How to do a "Holoflash" finish

Holoflash finishes are spectacular and eye-catching finishes that set any instrument apart from the rest. Surprisingly, they're not that hard to do!

Start out with your plain holographic material cut down to the approximate size of your guitar's body. This particular finish is easy to do but will require plenty of patience and a massive amount of clear coating.



Peel the backing off and slowly roll the material onto your body. It is not necessary for you to start out with a bare wood body - it is much easier to start out with a finished guitar body since the smoother surface allows the adhesive to stick better. You can either rub it down by hand or using a spatula - I prefer by hand myself.



Trim around the outside using a brand new blade to make the job easier and reduce the chances of the material tearing instead of cutting. If you need to, cut lines and lap the material down around odd curves and contours on the body. You can see that has been done on the arm rest area of this particular body due to a contour that wouldn't allow the material to sit flat.



Ideally the surface should be smooth however it is likely that you will encounter spots with miniature bubbles or bumps. Just pierce through these with a pin to release the trapped air and press out the bubble with your nail or a popsicle stick to ensure the material is adhered to the body properly. Don't worry if it is not perfect as they will disappear into finish and possibly make an attractive ray of reflection later!



After you have trimmed the excess off, you're ready to get started on the painting part. Give the entire body a complete single coat of whichever color you desire, covering the material as well so that it is barely visible or completely obscured from sight. Funny how the flash shows the rainbow but without the high intensity light it's a completely black guitar!

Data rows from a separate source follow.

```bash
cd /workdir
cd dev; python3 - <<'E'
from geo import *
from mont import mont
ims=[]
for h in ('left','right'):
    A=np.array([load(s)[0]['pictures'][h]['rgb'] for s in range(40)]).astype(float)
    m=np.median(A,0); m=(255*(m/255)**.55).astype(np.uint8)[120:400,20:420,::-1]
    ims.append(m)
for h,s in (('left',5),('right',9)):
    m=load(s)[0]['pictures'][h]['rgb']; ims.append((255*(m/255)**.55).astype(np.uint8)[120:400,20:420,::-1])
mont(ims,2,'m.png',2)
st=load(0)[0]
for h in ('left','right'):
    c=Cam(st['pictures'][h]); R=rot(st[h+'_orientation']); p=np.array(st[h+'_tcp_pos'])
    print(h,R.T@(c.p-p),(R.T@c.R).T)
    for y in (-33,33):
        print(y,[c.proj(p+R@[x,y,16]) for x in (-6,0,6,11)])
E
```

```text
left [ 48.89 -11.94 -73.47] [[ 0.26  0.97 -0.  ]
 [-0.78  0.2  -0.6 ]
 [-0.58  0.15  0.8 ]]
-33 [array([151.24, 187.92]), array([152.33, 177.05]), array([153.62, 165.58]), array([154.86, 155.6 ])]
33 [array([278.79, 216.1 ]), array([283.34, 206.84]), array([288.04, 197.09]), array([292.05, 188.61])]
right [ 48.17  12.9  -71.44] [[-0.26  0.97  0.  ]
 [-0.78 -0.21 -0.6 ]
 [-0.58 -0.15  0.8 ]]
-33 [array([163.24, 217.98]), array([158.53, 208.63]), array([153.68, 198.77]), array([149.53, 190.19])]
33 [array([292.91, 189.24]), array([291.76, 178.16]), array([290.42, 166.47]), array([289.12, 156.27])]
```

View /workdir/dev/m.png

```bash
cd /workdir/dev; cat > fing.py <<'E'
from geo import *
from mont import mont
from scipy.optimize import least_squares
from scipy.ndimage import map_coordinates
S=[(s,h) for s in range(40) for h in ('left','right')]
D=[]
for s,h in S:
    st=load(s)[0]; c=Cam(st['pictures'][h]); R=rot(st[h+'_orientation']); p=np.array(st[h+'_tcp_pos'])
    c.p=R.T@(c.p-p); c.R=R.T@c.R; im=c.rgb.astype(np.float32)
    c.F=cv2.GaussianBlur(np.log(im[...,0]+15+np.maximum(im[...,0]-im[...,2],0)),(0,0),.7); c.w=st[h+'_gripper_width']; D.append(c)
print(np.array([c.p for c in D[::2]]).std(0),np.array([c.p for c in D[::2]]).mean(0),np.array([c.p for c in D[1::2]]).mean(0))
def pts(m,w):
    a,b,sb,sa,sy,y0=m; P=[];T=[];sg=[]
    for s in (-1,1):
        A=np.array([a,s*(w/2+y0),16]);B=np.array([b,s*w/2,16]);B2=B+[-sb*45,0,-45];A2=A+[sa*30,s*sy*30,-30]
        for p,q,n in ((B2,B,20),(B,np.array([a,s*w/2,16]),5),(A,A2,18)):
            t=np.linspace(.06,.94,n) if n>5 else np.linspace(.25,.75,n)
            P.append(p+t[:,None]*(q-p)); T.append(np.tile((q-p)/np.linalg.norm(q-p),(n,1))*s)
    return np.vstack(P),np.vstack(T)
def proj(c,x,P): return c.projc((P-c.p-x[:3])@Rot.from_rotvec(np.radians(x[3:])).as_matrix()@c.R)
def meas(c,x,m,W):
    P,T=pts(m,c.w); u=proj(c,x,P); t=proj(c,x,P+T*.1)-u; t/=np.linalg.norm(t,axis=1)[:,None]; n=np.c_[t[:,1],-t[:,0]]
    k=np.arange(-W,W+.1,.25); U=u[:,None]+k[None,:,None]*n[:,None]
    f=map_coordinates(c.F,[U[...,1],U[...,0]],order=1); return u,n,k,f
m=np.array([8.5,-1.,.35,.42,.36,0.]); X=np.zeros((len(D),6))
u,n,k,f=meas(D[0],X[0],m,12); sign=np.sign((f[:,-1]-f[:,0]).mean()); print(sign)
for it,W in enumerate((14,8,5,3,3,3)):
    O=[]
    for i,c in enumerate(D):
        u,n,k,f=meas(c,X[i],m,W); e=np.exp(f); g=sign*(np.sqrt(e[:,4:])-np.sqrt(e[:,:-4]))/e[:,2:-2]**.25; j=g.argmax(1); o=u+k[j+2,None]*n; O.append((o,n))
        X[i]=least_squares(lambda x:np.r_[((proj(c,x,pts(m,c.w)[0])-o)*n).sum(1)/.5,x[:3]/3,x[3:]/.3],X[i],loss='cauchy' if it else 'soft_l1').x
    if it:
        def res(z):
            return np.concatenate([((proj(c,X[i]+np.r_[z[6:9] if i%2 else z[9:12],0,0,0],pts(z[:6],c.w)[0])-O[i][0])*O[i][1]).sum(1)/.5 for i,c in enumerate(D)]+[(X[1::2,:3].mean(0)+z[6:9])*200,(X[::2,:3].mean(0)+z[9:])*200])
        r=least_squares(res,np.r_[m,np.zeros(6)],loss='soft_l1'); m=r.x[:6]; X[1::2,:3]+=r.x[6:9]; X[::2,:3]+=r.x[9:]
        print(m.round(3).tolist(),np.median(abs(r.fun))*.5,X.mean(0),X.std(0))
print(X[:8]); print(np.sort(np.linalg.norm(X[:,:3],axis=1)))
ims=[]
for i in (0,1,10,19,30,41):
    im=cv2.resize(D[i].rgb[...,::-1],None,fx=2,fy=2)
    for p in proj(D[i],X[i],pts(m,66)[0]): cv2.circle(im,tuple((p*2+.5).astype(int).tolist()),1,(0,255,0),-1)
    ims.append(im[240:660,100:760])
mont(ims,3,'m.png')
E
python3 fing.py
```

We're going to start working with Acetone solvent now - whilst it should be harmless to the holographic material it will wipe paint off and also destroy you in the process! Take the proper steps to work in a well ventilated area with no sources of ignition. Acetone is hugely flammable and concentrated fumes will melt plastics in close proximity. Including the lenses in your glasses!

Whilst the paint coats you applied to the body are still drying, take out a tin or glass container (not plastic) along with protective gloves, Acetone plus lint-free cloth and/or other clean Acetone-resistant applicators.



For big thick graphics use a clean cloth and rotate the clean part often dipping it into the Acetone as you wipe away your personal design on top of the holographic material.



This is what you would expect to see using the cloth method:



Use Q-Tips if you would rather have thinner, sharper lines darting across the body. Change them out often as they get clogged with removed paint. This is what you would expect with Q-Tips:



After you have finished removing as much of the paint coat as you want, it is time to let the remaining paint dry completely for a minimum of a couple of days. Longer is always better of course.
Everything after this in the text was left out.